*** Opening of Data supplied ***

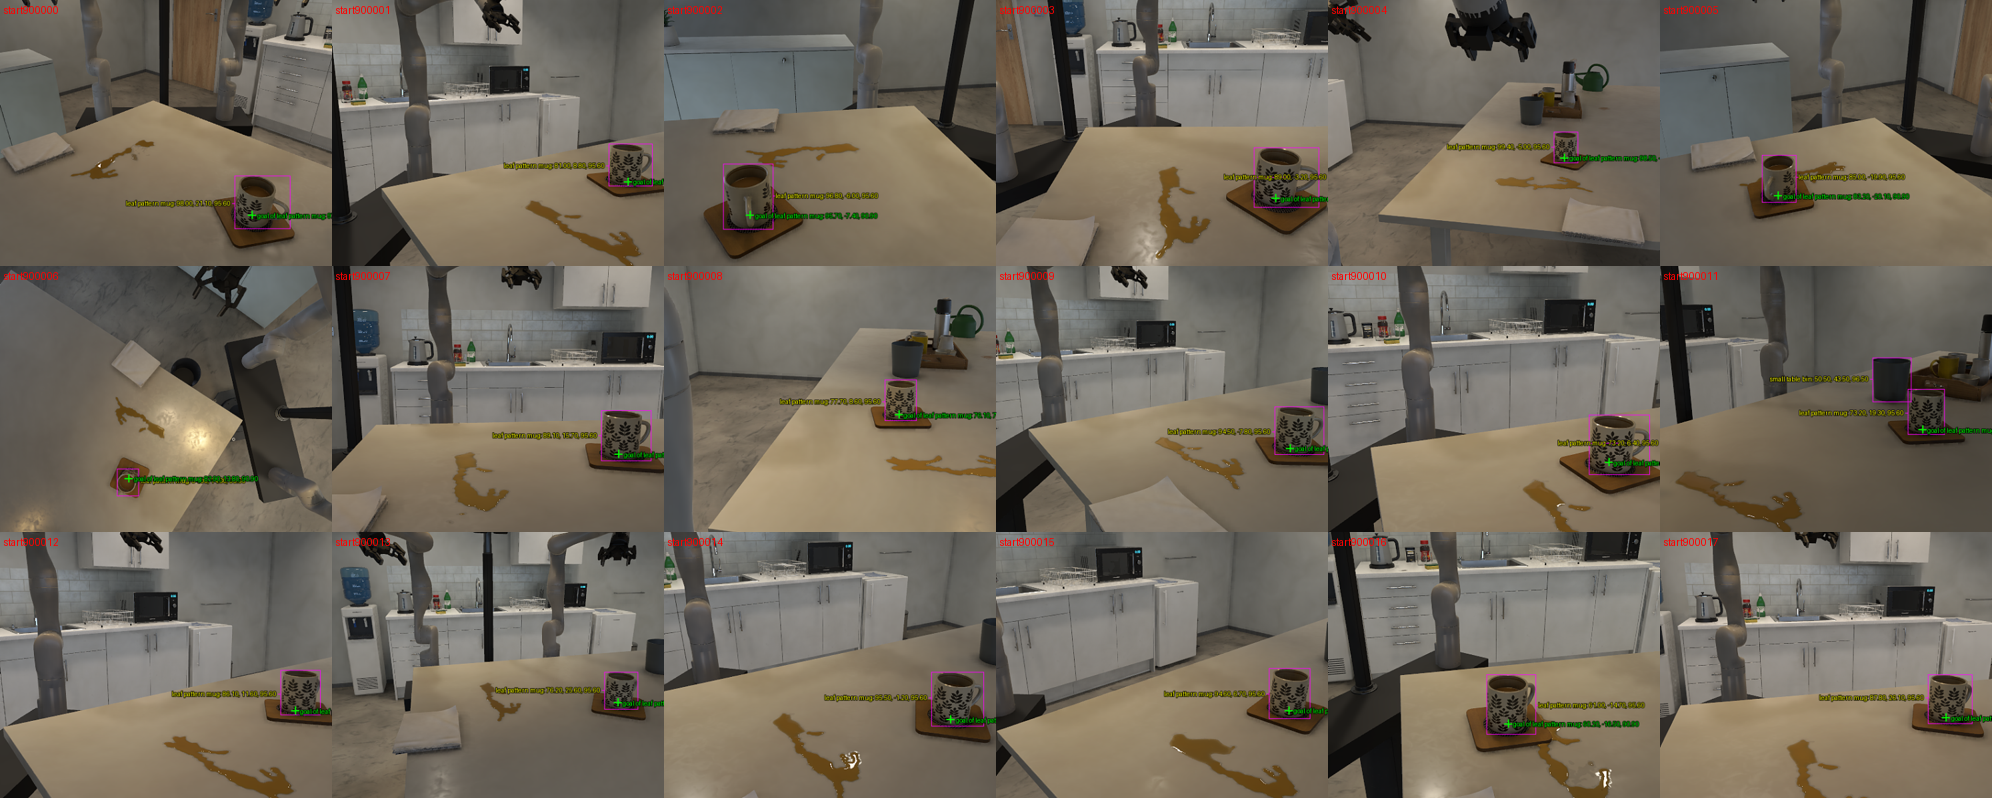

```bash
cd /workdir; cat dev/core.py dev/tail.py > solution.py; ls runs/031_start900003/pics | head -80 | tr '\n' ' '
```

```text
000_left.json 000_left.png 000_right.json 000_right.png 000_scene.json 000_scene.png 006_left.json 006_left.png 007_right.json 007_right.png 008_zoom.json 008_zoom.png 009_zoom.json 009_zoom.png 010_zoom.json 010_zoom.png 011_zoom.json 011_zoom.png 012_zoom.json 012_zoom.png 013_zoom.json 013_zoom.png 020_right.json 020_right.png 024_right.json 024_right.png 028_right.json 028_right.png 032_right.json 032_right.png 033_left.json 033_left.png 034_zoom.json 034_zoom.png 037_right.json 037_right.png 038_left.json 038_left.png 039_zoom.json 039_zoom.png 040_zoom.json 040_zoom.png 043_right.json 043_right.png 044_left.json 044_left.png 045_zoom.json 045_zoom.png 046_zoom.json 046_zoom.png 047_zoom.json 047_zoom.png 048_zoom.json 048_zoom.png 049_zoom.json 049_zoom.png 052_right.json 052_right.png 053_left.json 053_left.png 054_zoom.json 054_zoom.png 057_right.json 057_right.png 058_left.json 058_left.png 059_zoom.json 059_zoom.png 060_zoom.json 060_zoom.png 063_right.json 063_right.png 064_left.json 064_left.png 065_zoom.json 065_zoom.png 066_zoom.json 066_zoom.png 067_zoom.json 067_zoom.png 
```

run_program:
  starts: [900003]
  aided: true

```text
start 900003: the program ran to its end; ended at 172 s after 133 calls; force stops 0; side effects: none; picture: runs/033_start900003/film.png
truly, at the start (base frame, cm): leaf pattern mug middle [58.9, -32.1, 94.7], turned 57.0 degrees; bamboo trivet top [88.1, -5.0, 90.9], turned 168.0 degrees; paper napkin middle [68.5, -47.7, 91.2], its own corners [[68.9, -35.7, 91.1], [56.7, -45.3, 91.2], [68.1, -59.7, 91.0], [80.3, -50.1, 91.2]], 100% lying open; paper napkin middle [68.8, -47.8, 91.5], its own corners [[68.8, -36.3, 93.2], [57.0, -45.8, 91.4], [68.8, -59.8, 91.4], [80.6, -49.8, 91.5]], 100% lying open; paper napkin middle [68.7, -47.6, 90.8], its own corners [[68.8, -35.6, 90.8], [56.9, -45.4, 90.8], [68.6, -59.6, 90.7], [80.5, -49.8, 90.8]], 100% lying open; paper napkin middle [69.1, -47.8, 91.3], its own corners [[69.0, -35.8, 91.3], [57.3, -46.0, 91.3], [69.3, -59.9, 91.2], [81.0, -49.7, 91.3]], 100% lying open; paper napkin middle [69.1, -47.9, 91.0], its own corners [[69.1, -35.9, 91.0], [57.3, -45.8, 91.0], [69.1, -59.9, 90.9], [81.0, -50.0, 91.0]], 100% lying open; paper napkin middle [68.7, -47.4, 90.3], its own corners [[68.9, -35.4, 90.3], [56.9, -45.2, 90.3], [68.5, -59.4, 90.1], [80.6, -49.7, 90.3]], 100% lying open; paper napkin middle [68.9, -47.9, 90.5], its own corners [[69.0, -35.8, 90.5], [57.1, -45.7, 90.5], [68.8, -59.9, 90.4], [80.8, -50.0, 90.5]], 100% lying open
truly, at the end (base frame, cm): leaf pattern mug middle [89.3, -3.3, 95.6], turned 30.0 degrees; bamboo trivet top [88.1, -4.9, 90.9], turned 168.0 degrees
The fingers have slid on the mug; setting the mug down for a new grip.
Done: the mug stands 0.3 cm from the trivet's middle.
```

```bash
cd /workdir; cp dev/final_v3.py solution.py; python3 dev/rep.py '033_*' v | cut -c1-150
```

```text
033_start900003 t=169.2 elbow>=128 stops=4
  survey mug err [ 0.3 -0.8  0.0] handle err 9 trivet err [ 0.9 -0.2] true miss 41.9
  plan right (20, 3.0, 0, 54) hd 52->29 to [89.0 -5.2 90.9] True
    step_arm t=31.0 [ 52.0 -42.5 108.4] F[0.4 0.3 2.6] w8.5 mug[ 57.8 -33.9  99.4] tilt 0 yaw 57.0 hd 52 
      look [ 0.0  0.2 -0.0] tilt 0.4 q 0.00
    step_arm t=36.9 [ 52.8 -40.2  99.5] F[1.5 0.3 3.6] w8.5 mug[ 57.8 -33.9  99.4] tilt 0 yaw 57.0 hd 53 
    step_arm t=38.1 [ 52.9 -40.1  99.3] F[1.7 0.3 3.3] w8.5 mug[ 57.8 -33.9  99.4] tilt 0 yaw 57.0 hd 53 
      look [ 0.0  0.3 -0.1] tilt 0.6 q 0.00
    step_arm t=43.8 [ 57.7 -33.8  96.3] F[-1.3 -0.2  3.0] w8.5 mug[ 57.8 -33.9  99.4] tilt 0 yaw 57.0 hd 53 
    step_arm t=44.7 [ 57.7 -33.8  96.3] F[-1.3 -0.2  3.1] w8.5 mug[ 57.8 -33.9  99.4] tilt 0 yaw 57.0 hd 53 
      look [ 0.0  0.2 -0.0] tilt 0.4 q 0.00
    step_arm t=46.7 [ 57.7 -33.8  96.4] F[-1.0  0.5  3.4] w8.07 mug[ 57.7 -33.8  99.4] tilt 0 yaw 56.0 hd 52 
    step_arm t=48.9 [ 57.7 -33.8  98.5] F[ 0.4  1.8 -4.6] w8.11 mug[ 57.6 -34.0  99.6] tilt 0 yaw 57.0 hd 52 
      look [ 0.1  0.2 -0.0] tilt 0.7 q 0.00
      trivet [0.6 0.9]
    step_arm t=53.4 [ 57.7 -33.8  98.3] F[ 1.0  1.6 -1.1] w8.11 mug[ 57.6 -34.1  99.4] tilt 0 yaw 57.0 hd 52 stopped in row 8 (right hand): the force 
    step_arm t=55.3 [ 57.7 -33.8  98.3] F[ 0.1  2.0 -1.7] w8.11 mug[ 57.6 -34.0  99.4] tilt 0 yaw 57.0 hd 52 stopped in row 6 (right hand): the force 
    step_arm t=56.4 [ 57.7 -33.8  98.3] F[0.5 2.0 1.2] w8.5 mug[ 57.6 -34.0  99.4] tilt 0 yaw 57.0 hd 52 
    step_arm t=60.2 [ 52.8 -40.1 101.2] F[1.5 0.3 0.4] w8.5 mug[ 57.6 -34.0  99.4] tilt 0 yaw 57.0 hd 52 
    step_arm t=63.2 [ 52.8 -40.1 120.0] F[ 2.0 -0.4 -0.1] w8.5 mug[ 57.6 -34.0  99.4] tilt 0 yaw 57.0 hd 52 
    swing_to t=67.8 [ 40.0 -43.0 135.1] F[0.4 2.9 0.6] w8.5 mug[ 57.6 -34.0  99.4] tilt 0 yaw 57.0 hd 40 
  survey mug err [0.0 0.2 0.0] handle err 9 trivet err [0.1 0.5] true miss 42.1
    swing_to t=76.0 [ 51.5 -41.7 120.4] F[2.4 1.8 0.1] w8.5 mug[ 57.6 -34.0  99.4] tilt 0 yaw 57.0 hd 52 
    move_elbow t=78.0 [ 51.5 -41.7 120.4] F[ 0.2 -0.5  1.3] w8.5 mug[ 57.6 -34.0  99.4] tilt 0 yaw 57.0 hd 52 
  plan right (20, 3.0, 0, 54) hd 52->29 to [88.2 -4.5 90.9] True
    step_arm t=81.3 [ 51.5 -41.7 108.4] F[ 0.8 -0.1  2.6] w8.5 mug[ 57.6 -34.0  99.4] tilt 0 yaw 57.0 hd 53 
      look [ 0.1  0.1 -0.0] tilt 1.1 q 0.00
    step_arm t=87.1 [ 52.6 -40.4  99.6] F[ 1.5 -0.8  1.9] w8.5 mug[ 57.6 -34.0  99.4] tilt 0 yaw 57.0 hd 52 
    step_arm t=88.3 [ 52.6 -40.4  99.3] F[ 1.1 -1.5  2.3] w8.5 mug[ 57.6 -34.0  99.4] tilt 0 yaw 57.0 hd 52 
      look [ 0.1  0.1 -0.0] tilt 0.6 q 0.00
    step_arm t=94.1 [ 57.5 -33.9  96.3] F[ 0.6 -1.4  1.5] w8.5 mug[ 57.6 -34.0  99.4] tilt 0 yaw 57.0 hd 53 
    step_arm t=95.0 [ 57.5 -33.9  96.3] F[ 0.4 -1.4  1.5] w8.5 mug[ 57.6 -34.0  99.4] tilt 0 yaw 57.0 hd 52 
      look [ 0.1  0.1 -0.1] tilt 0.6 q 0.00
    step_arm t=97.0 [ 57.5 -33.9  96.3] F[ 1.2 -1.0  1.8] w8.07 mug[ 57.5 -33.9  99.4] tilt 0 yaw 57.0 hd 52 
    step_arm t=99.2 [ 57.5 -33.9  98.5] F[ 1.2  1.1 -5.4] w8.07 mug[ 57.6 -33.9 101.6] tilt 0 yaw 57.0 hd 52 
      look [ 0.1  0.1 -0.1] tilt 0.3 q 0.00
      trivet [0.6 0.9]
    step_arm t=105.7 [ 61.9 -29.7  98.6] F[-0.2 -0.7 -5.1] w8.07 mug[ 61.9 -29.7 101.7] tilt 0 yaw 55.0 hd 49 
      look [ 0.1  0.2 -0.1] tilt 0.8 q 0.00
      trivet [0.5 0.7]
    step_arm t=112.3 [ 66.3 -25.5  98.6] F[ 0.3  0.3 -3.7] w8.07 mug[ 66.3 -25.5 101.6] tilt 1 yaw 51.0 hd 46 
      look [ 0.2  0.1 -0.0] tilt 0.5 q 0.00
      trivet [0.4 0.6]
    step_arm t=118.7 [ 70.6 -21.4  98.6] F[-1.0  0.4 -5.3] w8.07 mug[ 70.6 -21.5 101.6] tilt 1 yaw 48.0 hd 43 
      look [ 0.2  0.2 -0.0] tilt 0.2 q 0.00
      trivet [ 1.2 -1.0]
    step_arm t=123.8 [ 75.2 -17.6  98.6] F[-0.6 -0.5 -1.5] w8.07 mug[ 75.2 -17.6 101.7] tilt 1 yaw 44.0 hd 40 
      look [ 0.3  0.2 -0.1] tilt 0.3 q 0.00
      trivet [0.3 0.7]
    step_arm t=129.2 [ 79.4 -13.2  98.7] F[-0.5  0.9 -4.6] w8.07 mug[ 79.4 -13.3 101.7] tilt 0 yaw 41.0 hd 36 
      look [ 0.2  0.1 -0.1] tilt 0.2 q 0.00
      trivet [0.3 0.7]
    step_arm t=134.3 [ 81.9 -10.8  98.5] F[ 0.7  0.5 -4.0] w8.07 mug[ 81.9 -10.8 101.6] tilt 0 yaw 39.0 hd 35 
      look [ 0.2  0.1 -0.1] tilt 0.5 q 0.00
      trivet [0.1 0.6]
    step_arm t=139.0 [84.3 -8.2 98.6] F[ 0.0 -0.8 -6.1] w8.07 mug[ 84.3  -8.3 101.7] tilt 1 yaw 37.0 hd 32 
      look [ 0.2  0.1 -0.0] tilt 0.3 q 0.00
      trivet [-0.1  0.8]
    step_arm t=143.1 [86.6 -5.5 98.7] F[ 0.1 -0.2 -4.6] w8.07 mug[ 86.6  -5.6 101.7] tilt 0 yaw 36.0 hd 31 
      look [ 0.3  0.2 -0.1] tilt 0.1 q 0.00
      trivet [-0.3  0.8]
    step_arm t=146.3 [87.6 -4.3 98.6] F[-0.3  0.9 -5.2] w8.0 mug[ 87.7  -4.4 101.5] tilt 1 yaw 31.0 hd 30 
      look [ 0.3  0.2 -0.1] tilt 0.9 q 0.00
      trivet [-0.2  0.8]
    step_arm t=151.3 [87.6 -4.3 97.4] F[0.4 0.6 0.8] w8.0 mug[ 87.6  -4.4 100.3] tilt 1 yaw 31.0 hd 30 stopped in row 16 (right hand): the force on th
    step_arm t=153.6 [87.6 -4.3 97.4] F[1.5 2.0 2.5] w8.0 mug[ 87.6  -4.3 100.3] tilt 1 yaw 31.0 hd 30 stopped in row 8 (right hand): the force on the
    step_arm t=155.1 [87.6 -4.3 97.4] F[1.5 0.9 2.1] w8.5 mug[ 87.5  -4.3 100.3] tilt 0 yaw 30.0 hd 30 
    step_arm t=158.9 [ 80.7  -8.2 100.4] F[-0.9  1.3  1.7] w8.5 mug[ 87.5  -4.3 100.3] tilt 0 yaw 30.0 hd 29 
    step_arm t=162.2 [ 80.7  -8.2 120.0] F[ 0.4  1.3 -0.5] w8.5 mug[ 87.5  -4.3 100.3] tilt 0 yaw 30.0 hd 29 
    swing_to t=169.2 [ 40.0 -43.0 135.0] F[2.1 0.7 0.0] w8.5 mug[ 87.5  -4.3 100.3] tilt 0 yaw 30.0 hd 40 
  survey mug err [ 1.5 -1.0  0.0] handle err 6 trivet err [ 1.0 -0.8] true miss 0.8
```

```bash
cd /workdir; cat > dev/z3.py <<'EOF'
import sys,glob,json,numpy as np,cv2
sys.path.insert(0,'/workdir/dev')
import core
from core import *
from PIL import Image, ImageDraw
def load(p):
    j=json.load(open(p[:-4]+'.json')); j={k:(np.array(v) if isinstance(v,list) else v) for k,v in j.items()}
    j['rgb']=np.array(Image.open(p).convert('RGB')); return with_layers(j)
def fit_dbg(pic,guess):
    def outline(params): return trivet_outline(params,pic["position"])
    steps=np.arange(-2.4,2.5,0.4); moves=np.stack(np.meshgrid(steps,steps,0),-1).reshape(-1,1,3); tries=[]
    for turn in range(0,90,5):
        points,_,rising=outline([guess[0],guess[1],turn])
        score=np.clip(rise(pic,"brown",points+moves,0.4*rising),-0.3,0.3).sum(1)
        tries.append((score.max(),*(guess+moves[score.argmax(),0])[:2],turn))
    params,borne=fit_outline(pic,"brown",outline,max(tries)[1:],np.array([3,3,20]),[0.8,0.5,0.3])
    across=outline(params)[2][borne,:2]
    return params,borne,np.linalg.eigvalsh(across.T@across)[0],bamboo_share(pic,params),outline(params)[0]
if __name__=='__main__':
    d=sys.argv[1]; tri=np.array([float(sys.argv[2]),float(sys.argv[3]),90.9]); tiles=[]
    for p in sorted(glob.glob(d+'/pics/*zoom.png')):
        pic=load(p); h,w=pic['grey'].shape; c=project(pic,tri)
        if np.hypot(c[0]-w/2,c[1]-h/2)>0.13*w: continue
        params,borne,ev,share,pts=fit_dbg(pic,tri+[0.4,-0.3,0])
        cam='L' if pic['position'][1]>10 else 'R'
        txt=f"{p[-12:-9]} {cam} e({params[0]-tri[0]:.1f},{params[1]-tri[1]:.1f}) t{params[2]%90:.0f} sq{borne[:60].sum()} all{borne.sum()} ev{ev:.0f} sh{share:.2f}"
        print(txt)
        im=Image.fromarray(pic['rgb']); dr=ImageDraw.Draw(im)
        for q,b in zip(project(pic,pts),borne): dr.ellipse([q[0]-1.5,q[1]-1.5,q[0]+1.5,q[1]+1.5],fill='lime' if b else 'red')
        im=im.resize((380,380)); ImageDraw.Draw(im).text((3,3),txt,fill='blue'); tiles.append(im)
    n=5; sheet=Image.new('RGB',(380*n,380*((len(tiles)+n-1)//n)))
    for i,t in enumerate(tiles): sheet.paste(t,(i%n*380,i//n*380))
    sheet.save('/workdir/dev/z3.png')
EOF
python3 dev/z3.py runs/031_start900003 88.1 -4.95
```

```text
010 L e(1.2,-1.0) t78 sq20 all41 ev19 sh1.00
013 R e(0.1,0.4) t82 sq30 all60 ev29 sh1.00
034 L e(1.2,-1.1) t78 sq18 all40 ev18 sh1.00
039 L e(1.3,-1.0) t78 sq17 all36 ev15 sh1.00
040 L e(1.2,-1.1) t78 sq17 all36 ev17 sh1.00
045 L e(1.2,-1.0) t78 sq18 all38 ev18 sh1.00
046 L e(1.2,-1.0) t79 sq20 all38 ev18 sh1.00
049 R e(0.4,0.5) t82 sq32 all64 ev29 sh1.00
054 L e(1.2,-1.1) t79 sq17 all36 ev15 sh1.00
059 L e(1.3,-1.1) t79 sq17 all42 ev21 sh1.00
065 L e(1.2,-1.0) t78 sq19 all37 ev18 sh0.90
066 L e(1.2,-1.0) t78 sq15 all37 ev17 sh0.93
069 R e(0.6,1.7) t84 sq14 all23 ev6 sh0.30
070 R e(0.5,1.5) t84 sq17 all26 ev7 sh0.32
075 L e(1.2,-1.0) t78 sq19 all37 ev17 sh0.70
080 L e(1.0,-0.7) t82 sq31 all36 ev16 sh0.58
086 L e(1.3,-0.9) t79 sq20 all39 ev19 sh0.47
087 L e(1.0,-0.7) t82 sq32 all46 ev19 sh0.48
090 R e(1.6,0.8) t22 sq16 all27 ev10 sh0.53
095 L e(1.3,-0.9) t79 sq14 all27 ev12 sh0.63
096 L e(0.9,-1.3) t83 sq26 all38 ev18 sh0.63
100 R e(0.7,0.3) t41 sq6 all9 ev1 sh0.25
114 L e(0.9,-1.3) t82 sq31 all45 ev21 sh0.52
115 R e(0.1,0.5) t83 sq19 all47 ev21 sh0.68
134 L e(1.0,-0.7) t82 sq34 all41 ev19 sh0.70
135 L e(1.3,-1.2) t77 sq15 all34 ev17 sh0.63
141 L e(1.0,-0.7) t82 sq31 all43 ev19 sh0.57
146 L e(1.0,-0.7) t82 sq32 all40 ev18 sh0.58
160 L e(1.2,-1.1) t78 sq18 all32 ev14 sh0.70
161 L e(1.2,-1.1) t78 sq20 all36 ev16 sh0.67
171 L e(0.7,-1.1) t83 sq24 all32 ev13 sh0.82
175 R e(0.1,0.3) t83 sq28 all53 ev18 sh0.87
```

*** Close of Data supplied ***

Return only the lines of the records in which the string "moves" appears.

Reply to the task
    steps=np.arange(-2.4,2.5,0.4); moves=np.stack(np.meshgrid(steps,steps,0),-1).reshape(-1,1,3); tries=[]
        score=np.clip(rise(pic,"brown",points+moves,0.4*rising),-0.3,0.3).sum(1)
        tries.append((score.max(),*(guess+moves[score.argmax(),0])[:2],turn))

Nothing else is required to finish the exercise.